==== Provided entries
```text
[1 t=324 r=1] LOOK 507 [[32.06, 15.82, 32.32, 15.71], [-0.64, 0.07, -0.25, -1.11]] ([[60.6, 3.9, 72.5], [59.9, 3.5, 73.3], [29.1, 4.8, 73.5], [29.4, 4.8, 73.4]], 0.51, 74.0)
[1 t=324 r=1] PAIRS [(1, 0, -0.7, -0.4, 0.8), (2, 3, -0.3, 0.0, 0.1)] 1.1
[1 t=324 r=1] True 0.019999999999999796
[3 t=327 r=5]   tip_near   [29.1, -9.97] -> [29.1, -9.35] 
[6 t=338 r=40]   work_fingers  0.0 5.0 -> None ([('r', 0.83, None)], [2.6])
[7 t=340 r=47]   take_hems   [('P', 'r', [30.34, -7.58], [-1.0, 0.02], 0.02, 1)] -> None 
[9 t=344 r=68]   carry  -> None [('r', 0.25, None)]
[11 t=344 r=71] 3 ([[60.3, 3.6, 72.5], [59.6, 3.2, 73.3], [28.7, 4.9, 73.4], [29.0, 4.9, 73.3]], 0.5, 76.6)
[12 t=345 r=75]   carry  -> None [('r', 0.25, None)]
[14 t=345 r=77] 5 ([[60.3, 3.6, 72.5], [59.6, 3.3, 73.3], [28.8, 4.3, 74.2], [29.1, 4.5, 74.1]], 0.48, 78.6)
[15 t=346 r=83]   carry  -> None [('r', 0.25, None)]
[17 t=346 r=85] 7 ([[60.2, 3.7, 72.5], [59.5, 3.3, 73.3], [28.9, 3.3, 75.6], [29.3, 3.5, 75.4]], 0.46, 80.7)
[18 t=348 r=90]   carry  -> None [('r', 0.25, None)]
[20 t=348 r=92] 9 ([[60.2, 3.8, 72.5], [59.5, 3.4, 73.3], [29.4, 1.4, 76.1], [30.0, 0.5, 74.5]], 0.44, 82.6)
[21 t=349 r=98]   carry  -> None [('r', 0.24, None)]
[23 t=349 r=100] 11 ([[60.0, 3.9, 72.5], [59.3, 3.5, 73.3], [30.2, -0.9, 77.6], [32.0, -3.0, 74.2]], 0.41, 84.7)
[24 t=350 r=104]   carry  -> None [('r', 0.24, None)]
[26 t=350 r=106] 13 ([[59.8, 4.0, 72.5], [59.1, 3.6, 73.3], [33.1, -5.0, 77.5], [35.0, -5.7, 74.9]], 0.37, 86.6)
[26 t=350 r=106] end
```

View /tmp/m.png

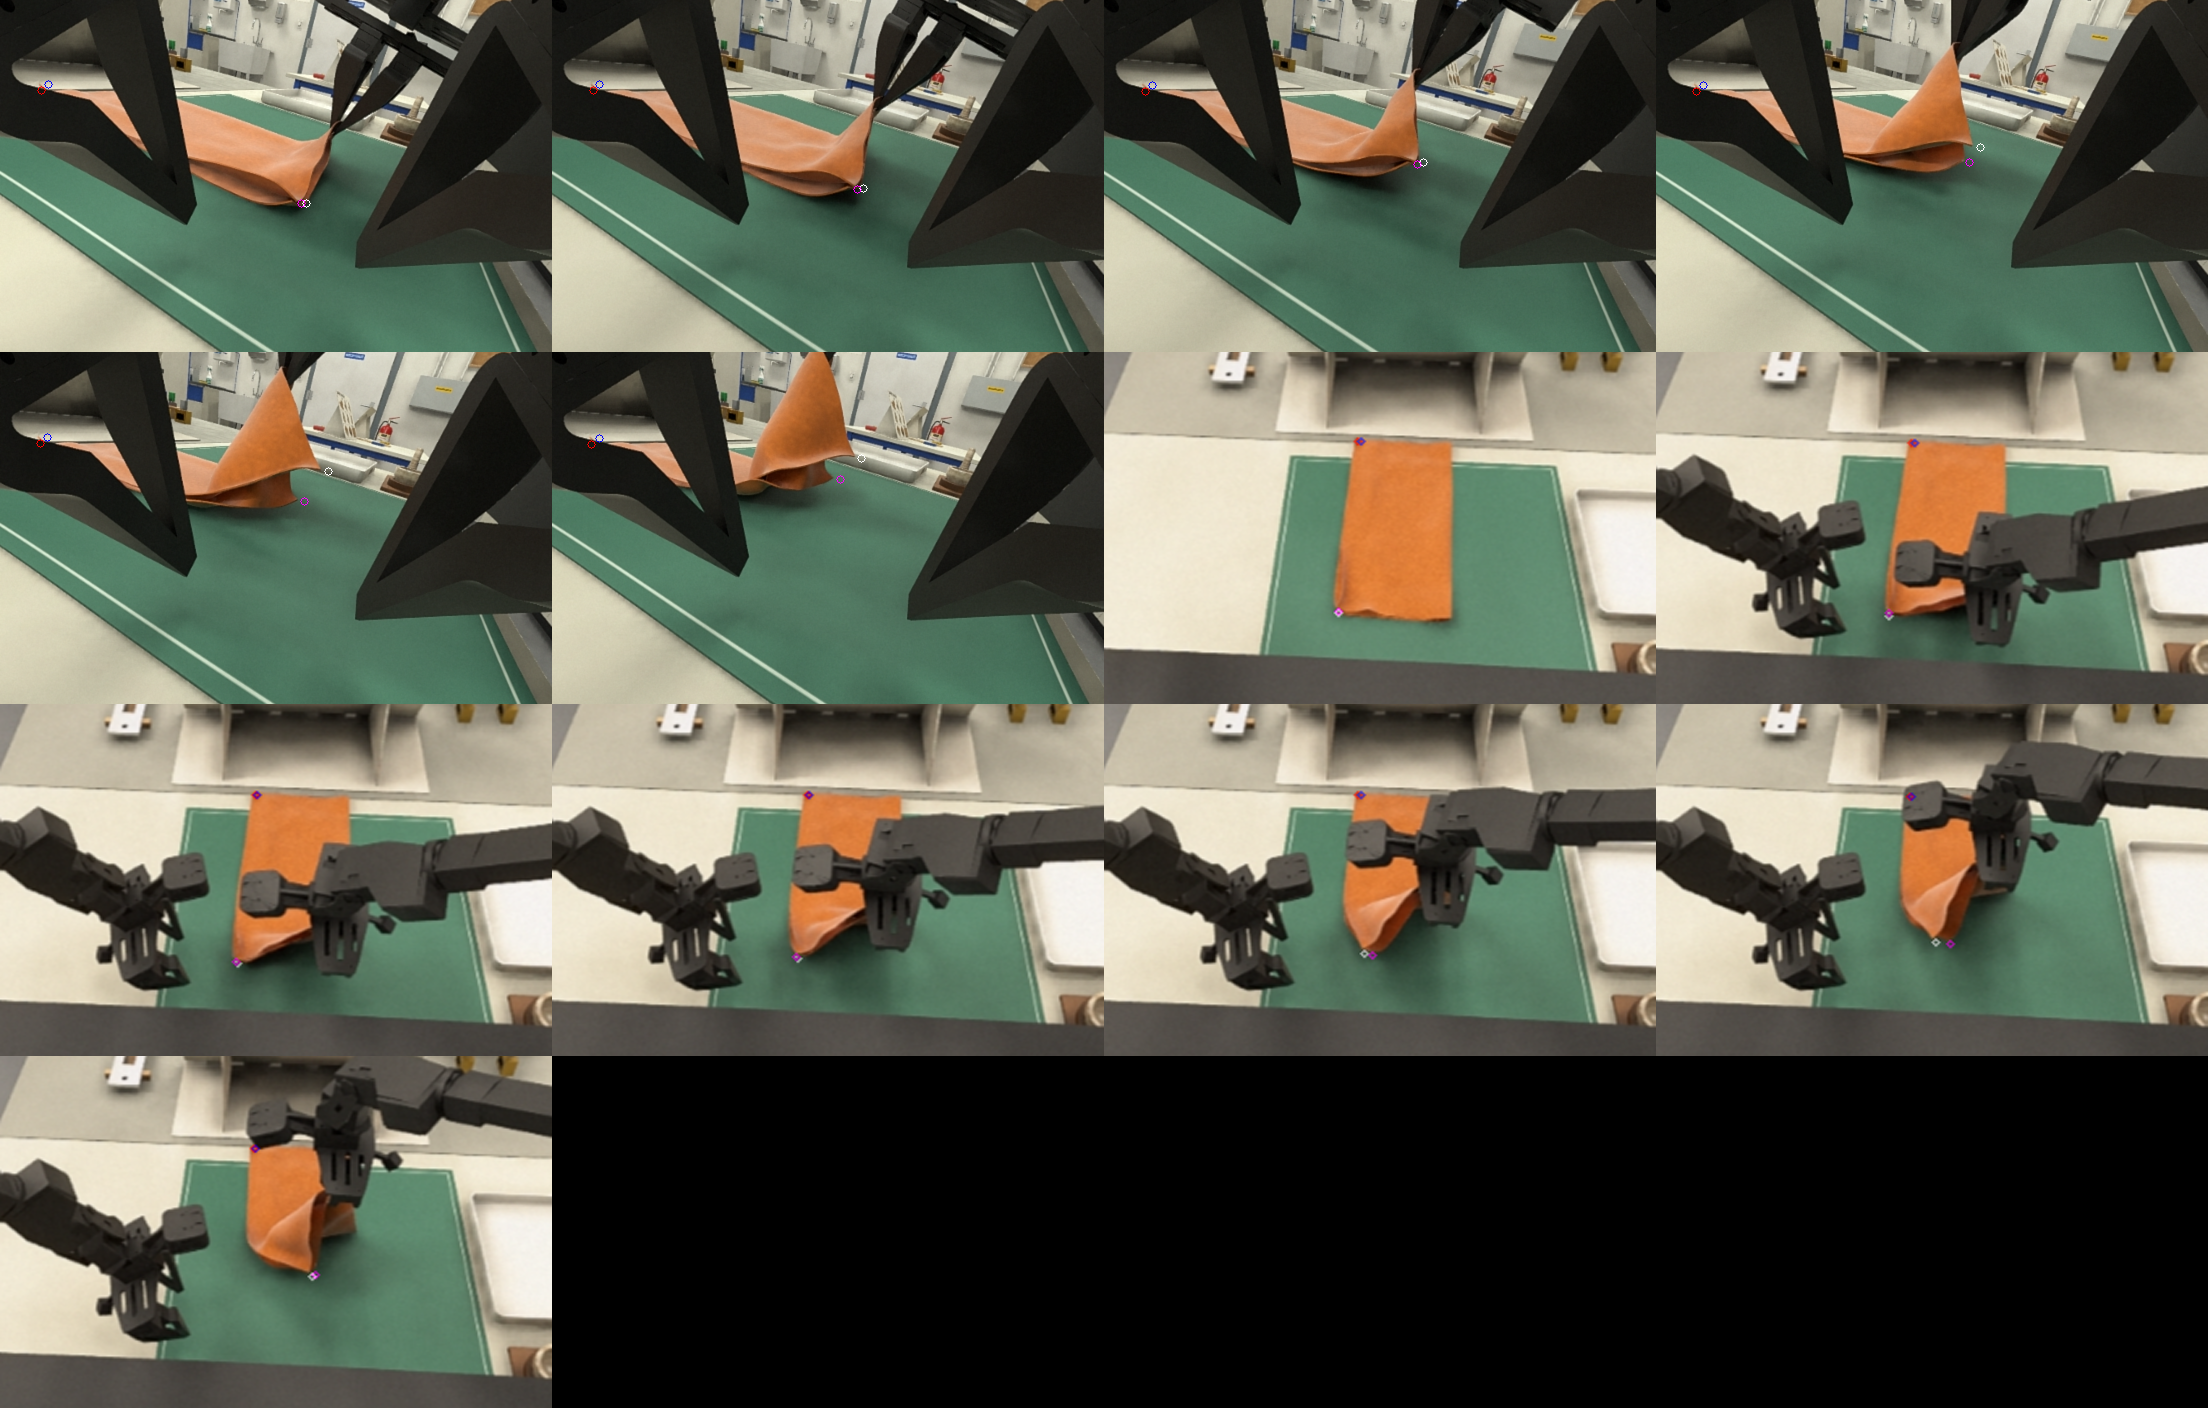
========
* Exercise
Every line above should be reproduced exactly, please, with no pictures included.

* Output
```text
[1 t=324 r=1] LOOK 507 [[32.06, 15.82, 32.32, 15.71], [-0.64, 0.07, -0.25, -1.11]] ([[60.6, 3.9, 72.5], [59.9, 3.5, 73.3], [29.1, 4.8, 73.5], [29.4, 4.8, 73.4]], 0.51, 74.0)
[1 t=324 r=1] PAIRS [(1, 0, -0.7, -0.4, 0.8), (2, 3, -0.3, 0.0, 0.1)] 1.1
[1 t=324 r=1] True 0.019999999999999796
[3 t=327 r=5]   tip_near   [29.1, -9.97] -> [29.1, -9.35] 
[6 t=338 r=40]   work_fingers  0.0 5.0 -> None ([('r', 0.83, None)], [2.6])
[7 t=340 r=47]   take_hems   [('P', 'r', [30.34, -7.58], [-1.0, 0.02], 0.02, 1)] -> None 
[9 t=344 r=68]   carry  -> None [('r', 0.25, None)]
[11 t=344 r=71] 3 ([[60.3, 3.6, 72.5], [59.6, 3.2, 73.3], [28.7, 4.9, 73.4], [29.0, 4.9, 73.3]], 0.5, 76.6)
[12 t=345 r=75]   carry  -> None [('r', 0.25, None)]
[14 t=345 r=77] 5 ([[60.3, 3.6, 72.5], [59.6, 3.3, 73.3], [28.8, 4.3, 74.2], [29.1, 4.5, 74.1]], 0.48, 78.6)
[15 t=346 r=83]   carry  -> None [('r', 0.25, None)]
[17 t=346 r=85] 7 ([[60.2, 3.7, 72.5], [59.5, 3.3, 73.3], [28.9, 3.3, 75.6], [29.3, 3.5, 75.4]], 0.46, 80.7)
[18 t=348 r=90]   carry  -> None [('r', 0.25, None)]
[20 t=348 r=92] 9 ([[60.2, 3.8, 72.5], [59.5, 3.4, 73.3], [29.4, 1.4, 76.1], [30.0, 0.5, 74.5]], 0.44, 82.6)
[21 t=349 r=98]   carry  -> None [('r', 0.24, None)]
[23 t=349 r=100] 11 ([[60.0, 3.9, 72.5], [59.3, 3.5, 73.3], [30.2, -0.9, 77.6], [32.0, -3.0, 74.2]], 0.41, 84.7)
[24 t=350 r=104]   carry  -> None [('r', 0.24, None)]
[26 t=350 r=106] 13 ([[59.8, 4.0, 72.5], [59.1, 3.6, 73.3], [33.1, -5.0, 77.5], [35.0, -5.7, 74.9]], 0.37, 86.6)
[26 t=350 r=106] end
```

View /tmp/m.png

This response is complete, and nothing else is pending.